- New York, NY United States

Information
- Grades: PreK-12
- Website: https://harlemvillageacademies.org/

= Harlem Village Academies =

Network of charter schools in New York City

Harlem Village Academies (HVA) is a group of five charter schools in Harlem, New York serving students from PreK through 12th grade. HVA is known for its deeper learning philosophy, and is the only group of charter schools in New York State offering Montessori early childhood education and the International Baccalaureate (IB) program. It has produced high levels of academic performance, ranking at the very top compared to state, city, charter, and district averages.

== Mission ==
Harlem Village Academies prepares students to become intellectually sophisticated, wholesome in character, avid readers, fiercely independent thinkers, and compassionate individuals who graduate from college and make a meaningful contribution to society.

== Academic Performance ==
Harlem Village Academies has consistently posted strong academic outcomes. According to the New York State Department of Education, for the most recent state tests in 2025, 90% of HVA students scored proficient in reading (English Language Arts), compared to a statewide average of 53%, and 94% of students scored proficient in mathematics, compared to 55% statewide.

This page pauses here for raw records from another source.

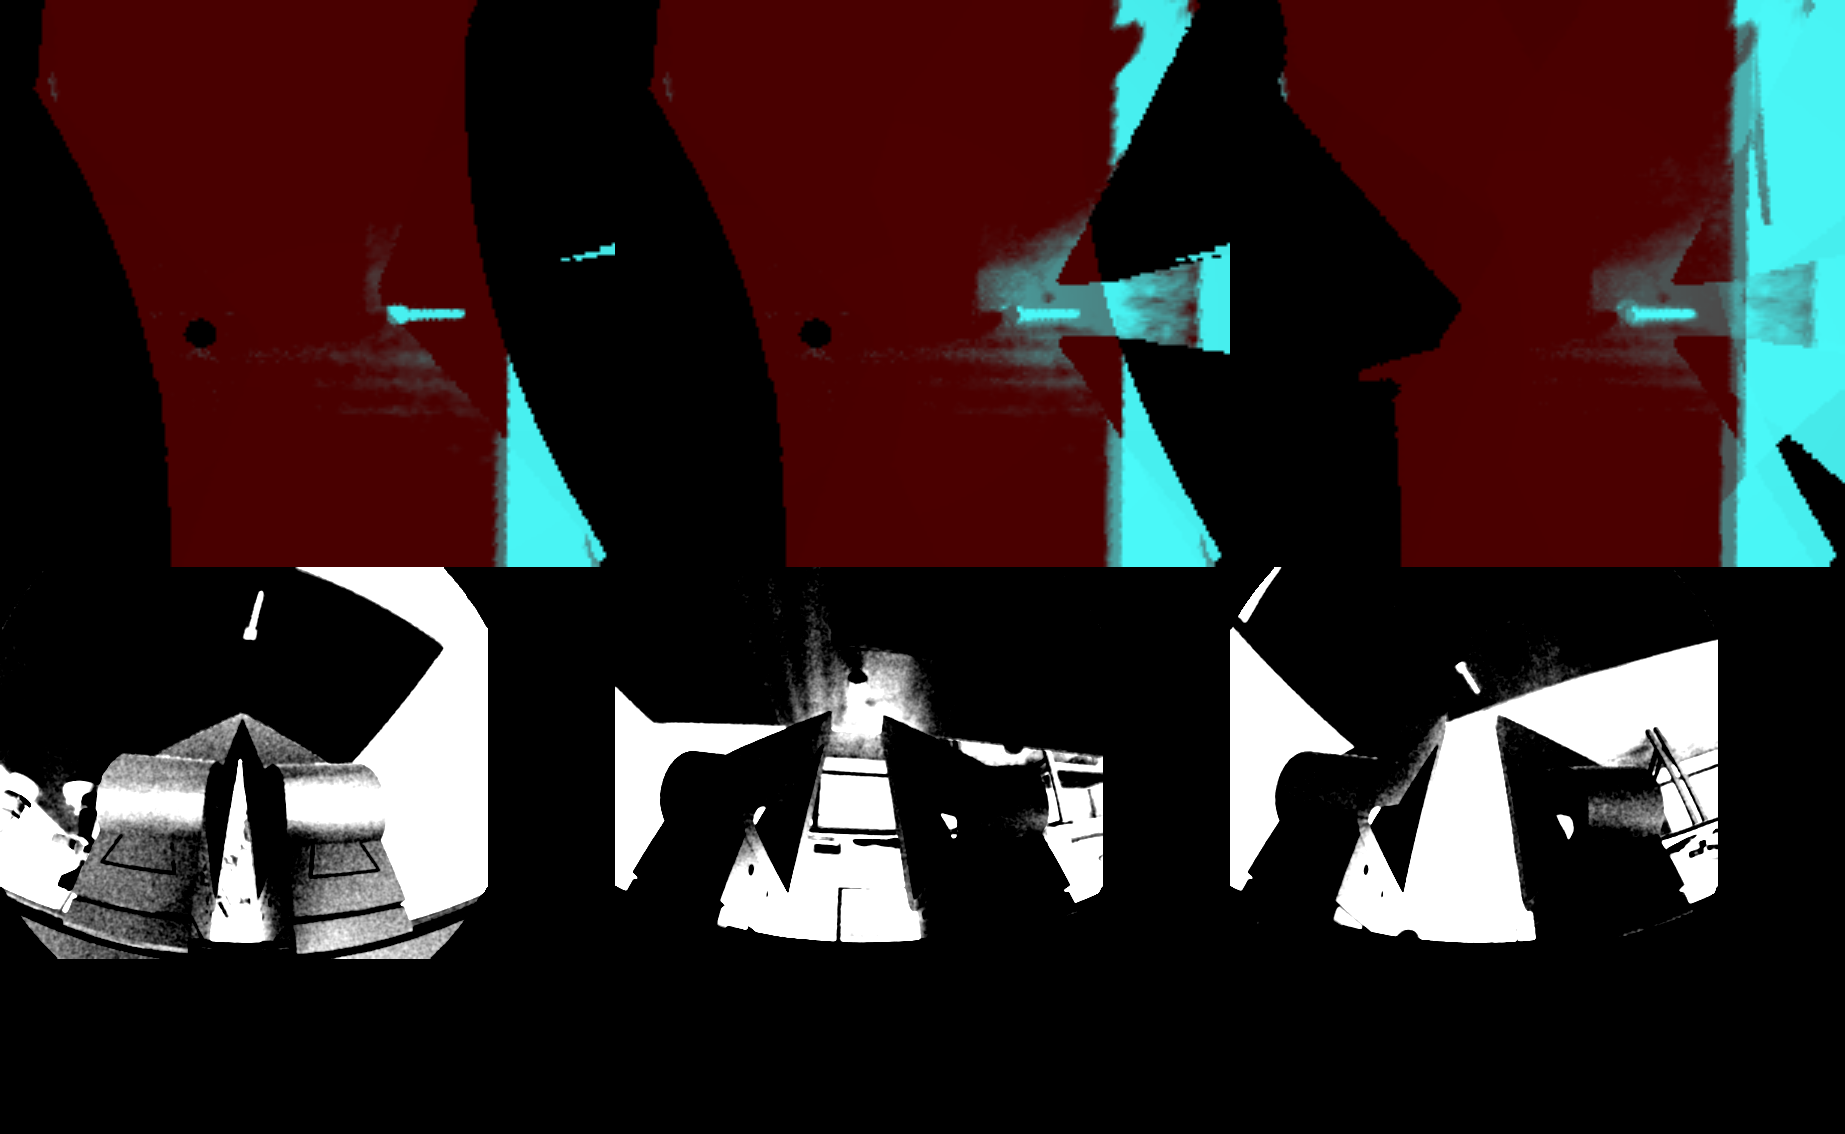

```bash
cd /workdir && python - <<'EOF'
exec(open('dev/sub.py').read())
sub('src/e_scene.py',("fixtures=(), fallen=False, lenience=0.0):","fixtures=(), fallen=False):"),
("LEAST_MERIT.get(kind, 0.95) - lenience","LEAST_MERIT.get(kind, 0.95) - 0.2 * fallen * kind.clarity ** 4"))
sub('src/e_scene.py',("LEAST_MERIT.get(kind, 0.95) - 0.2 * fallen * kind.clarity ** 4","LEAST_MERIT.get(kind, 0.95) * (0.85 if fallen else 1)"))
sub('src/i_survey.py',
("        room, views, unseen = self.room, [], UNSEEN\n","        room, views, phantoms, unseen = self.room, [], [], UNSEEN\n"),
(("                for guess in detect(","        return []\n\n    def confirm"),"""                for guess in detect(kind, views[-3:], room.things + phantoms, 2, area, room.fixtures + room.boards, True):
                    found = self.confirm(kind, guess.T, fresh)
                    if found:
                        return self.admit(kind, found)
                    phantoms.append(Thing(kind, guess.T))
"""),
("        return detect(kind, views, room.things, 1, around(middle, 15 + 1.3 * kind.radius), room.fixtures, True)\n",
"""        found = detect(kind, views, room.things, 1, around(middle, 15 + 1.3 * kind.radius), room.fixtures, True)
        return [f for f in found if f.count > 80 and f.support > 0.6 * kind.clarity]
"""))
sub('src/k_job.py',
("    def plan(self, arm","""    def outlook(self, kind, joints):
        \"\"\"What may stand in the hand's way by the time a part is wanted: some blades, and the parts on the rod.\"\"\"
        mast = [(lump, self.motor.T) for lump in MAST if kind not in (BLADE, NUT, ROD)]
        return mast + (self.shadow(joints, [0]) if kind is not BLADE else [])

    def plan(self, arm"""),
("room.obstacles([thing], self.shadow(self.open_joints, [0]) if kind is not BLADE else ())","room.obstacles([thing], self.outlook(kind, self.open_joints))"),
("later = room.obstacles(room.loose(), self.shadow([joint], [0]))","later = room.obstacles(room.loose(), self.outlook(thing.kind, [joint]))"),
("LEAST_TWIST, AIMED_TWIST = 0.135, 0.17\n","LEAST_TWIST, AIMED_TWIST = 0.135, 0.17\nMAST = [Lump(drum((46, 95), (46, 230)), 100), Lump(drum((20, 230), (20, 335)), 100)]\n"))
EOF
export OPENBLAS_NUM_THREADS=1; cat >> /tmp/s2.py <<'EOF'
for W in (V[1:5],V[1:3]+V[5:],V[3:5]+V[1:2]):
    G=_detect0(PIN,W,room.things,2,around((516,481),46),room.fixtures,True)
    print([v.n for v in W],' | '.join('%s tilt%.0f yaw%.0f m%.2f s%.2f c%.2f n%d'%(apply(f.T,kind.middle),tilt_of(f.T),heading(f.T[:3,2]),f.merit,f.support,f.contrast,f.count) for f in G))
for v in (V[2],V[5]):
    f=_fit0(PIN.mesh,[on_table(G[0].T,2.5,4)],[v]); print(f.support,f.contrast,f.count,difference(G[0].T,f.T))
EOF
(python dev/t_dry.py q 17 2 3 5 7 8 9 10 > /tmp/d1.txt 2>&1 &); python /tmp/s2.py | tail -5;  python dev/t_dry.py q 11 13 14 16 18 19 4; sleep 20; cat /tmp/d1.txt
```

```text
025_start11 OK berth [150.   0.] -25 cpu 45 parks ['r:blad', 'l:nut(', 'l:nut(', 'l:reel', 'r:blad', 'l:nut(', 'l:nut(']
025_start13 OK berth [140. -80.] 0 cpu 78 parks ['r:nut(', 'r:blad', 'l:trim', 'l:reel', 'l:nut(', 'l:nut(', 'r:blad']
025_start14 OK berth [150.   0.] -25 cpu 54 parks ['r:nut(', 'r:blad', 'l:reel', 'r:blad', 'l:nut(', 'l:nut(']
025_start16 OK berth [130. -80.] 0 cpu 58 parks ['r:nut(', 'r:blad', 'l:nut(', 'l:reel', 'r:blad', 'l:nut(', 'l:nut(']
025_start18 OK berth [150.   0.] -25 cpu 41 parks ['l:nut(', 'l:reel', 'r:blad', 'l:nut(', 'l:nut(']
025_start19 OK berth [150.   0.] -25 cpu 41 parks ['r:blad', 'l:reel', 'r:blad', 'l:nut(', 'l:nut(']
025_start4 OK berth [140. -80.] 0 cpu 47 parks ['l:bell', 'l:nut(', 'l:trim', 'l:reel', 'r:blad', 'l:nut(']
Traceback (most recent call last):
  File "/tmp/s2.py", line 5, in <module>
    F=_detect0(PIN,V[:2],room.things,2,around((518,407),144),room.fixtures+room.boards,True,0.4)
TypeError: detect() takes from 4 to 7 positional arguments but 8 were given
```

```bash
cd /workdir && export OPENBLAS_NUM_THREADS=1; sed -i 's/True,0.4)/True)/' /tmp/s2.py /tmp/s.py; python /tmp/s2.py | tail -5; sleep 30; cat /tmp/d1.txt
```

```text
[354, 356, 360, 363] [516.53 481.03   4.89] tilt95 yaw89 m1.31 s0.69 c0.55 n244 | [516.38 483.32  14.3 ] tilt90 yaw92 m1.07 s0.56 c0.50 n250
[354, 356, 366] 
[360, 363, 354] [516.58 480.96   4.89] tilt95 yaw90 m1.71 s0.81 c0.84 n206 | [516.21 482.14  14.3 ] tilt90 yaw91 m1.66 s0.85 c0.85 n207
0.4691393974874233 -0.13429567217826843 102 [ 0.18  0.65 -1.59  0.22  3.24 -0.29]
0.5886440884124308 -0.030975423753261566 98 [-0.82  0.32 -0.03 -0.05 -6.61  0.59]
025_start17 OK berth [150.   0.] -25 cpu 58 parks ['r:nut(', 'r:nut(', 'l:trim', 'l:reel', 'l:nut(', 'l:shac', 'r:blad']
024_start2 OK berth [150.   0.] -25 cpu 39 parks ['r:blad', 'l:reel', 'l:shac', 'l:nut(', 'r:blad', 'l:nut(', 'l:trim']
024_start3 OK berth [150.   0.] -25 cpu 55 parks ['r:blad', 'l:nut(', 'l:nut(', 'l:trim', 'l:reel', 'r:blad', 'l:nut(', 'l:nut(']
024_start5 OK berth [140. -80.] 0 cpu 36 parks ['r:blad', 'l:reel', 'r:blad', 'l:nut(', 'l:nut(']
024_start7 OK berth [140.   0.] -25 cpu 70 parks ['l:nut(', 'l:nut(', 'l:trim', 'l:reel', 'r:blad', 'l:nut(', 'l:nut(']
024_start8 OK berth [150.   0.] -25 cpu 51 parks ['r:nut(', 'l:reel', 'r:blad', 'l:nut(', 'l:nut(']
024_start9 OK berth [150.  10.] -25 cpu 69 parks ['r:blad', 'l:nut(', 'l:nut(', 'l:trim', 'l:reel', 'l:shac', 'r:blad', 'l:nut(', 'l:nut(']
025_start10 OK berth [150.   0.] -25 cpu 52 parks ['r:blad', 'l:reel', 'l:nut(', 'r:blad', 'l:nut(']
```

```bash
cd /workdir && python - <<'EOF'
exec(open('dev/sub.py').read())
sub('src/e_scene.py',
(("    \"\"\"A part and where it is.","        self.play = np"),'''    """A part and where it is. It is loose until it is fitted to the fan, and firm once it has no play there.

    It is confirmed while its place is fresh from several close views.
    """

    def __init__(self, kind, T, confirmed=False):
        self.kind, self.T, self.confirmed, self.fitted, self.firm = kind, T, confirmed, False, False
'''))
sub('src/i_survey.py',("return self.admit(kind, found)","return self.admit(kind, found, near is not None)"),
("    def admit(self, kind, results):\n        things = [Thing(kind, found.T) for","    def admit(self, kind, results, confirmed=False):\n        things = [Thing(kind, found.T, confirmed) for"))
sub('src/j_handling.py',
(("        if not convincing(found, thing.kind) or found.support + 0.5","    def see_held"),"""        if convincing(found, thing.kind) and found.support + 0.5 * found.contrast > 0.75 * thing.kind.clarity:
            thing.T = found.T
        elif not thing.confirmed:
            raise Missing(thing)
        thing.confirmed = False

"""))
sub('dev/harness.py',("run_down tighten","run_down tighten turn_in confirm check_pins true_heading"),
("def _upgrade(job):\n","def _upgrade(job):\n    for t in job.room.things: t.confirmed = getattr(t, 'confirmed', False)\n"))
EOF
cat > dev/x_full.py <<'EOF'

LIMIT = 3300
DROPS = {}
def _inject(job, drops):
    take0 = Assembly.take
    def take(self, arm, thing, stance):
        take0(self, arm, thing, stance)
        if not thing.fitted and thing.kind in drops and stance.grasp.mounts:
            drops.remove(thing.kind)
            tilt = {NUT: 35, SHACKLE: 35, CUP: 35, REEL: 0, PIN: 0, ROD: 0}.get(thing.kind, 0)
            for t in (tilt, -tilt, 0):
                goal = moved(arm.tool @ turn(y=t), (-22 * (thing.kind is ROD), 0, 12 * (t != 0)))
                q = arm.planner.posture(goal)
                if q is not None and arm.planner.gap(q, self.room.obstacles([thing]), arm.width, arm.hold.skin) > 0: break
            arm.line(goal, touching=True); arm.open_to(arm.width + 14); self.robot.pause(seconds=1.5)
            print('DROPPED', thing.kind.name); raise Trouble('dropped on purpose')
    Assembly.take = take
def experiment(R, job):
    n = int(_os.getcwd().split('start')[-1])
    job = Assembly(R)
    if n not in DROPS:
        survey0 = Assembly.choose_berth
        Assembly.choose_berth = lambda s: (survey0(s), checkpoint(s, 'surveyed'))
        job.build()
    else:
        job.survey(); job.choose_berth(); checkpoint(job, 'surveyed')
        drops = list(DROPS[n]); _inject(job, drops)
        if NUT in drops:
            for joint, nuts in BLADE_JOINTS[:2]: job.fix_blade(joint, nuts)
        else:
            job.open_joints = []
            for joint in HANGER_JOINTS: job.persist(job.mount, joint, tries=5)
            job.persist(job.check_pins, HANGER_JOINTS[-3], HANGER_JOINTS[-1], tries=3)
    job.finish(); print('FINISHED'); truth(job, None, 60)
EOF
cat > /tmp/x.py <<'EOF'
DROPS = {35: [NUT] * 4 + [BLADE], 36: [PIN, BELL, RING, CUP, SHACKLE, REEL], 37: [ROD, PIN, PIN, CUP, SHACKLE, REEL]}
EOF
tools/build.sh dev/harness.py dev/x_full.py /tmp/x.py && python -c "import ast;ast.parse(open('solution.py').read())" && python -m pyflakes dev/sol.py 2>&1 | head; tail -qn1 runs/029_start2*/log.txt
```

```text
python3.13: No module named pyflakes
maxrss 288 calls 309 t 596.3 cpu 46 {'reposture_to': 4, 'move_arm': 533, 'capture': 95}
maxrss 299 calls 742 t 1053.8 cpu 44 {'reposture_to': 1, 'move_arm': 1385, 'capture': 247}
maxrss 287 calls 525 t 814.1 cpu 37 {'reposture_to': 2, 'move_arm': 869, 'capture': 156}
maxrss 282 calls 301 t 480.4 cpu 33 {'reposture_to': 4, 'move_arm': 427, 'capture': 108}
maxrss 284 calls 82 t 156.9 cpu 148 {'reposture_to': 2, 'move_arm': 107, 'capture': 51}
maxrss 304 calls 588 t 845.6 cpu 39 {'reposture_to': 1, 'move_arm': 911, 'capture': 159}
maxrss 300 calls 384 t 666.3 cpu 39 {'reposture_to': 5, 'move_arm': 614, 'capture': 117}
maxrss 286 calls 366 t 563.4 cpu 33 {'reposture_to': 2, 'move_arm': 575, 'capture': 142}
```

The schools report that 100% of their seniors are accepted to 4-year colleges.

== History ==
In 2002, after two years of field research, fundraising, education design, and startup planning by the founder Dr. Deborah Kenny, the Harlem Village Academies charters were submitted and subsequently approved by the Charter Schools Institute of the State University of New York. In its early years HVA partnered with a local community based organization, the East Harlem Council for Community Improvement (EHCCI).

In 2003, the first HVA was opened as a middle school in Harlem with Dr. Kenny serving as founding principal. The first class of students entered the school 5th grade. In 2005, the second HVA middle school was opened. The two middle schools are called HVA West Middle and HVA East Middle. "The majority of the youngsters come into the middle schools performing at three to four years behind their grade levels." In thinking about the design for the schools, "It never crossed Ms. Kenny's mind that a rich and abiding intellectual life was out of the reach of the kids growing in a tough urban environment."

In August 2007, HVA opened its third school: a high school called HVA High. The high school was initially located inside the EHCCI community center, and eventually developed a new school facility build through a public-private partnership. In 2009, with 400 students on the wait list ofr its middle schools, Mayor Michael Bloomberg called HVA "the poster child for this country" and a model of President Obama's educational aspirations.

In 2012, HVA opened its fourth and fifth schools: the two HVA elementary schools. The first class of elementary students entered in kindergarten. These schools are known as HVA East Elementary and HVA West Elementary. The vision for the kindergarten program was inspired by early childhood development experts such as Nancy Carlsson-Paige. The HVA kindergarten promoted the idea that, "Play is not a break from learning or a way to fill time for the little ones: play, imagination and discovery are how kindergartners learn."

In 2013, it established the Deeper Learning Institute (DLI), a graduate program resulting in a master's degree and certifications in both elementary and special education, to support instructional practices.

In 2016, consistent with Kenny's vision of deeper learning, HVA began offering the International Baccalaureate (IB), and in 2020 shifted to "IB for All" in which all students are engaged in a rigorous course of study. In 2020, as part of Kenny's expansion of the organization's focus on deeper learning at all grade levels, Kenny conceived of the idea of opening a PreK based on the Montessori method. The first HVA Montessori PreK program opened in 2021.

== Schools ==
Schools in the network include:

| School | Grades Served | Location |
|---|---|---|
| HVA East Elementary | PreK-4 | 2351 1st Avenue |
| HVA West Elementary | PreK-4 | 74 West 124th Street |
| HVA East Middle | 5-8 | 2351 1st Avenue |
| HVA West Middle | 5-8 | 244 West 144th Street |
| HVA High | 9-12 | 35 West 124th Street |

== Instructional Approach ==
The schools emphasize a deeper learning approach focused on critical thinking, intrinsic motivation, problem solving, student self-direction, and challenging curriculum, including:

=== Montessori PreK ===
HVA operated a Montessori-based PreK progrma designed to promote student independence, concentration, and self-directed learning. The program emphasized extended periods of focused work, student responsibility, and the use of specialized instructional materials.

The Montessori program was introduced in the 2021-22 school year. As of 2026, HVA is pursuing accreditation by the American Montessori Society, which would make it one of just 16 AMS public member schools that have completed this rigorous process.

=== International Baccalaureate ===
HVA High School offers the International Baccalaureate (IB) Diploma Programme. The school follows an "IB for All" model, in which all students complete the requirements of the IB diploma sequence as a condition of graduation.

The IB curriculum includes advanced coursework across mathematics, science and technology, English, literature, language acquisition, history, civics, and the arts, as well as unique core components including theory of knowledge, extended essays, and interdisciplinary assessments.